Researchers are studying the safety and efficacy of mobocertinib in NSCLC in a Phase I/II trial, which includes a Phase I dose escalation portion assessing the drug as a monotherapy and in combination with chemotherapy, and a Phase II portion that is enrolling seven cohorts and an extension cohort. The latest analysis focuses on 114 EGFR exon20 insertion-mutated, metastatic NSCLC patients who had previously received platinum-based chemotherapy in the dose escalation and expansion phases of the study.
Patients in this group received a 160 mg daily oral dose of mobocertinib, and 28 percent had an objective response as assessed by an independent review committee, while 35 percent had an objective response as determined by investigators. Additionally, the median duration of response was 17.5 months; median progression-free survival was 7.3 months; and the disease control rate was 78 percent. The safety profile of mobocertinib was manageable, with patients commonly experiencing diarrhea, rash, and paronychia; 19 patients discontinued the drug due to adverse events.

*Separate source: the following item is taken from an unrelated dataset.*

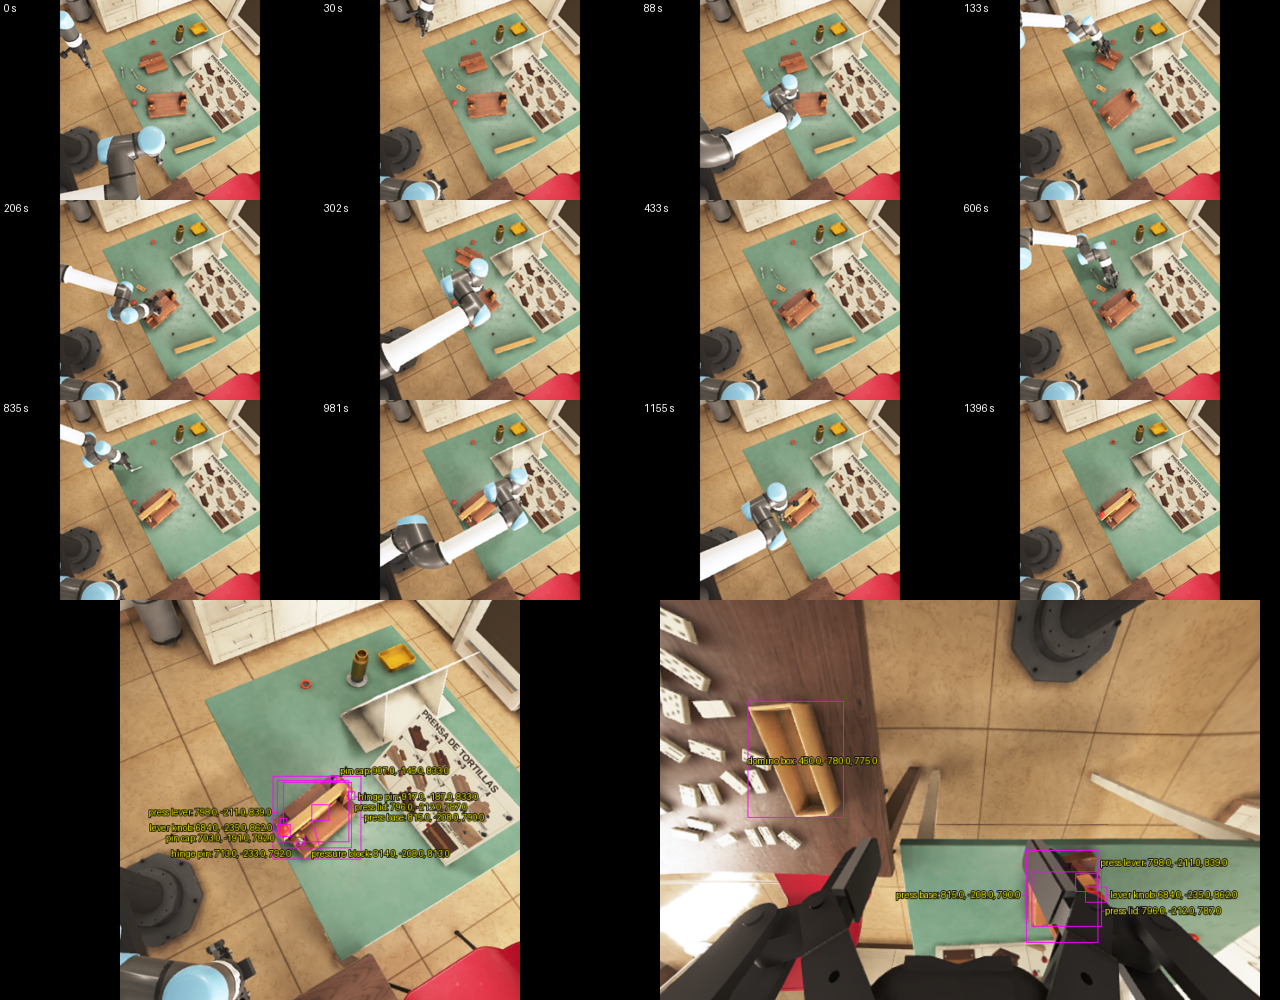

Takeda said it will present these updated results at the International Association for the Study of Lung Cancer's 2020 World Conference on Lung Cancer on Jan. 29. The latest data updates earlier results researchers presented in May 2020 from 28 mobocertinib-treated patients.
"The importance of advancing research for people living with EGFR exon20 insertion-positive, metastatic NSCLC — a complex and devastating disease with no approved targeted therapies — cannot be overstated, as existing treatment options provide limited benefit and patients often have poor survival outcomes," Christopher Arendt, head of Takeda's oncology therapeutic area unit, said in a statement. "We look forward to submitting data from the platinum-pretreated population analysis to the US Food and Drug Administration and other regulatory agencies around the globe."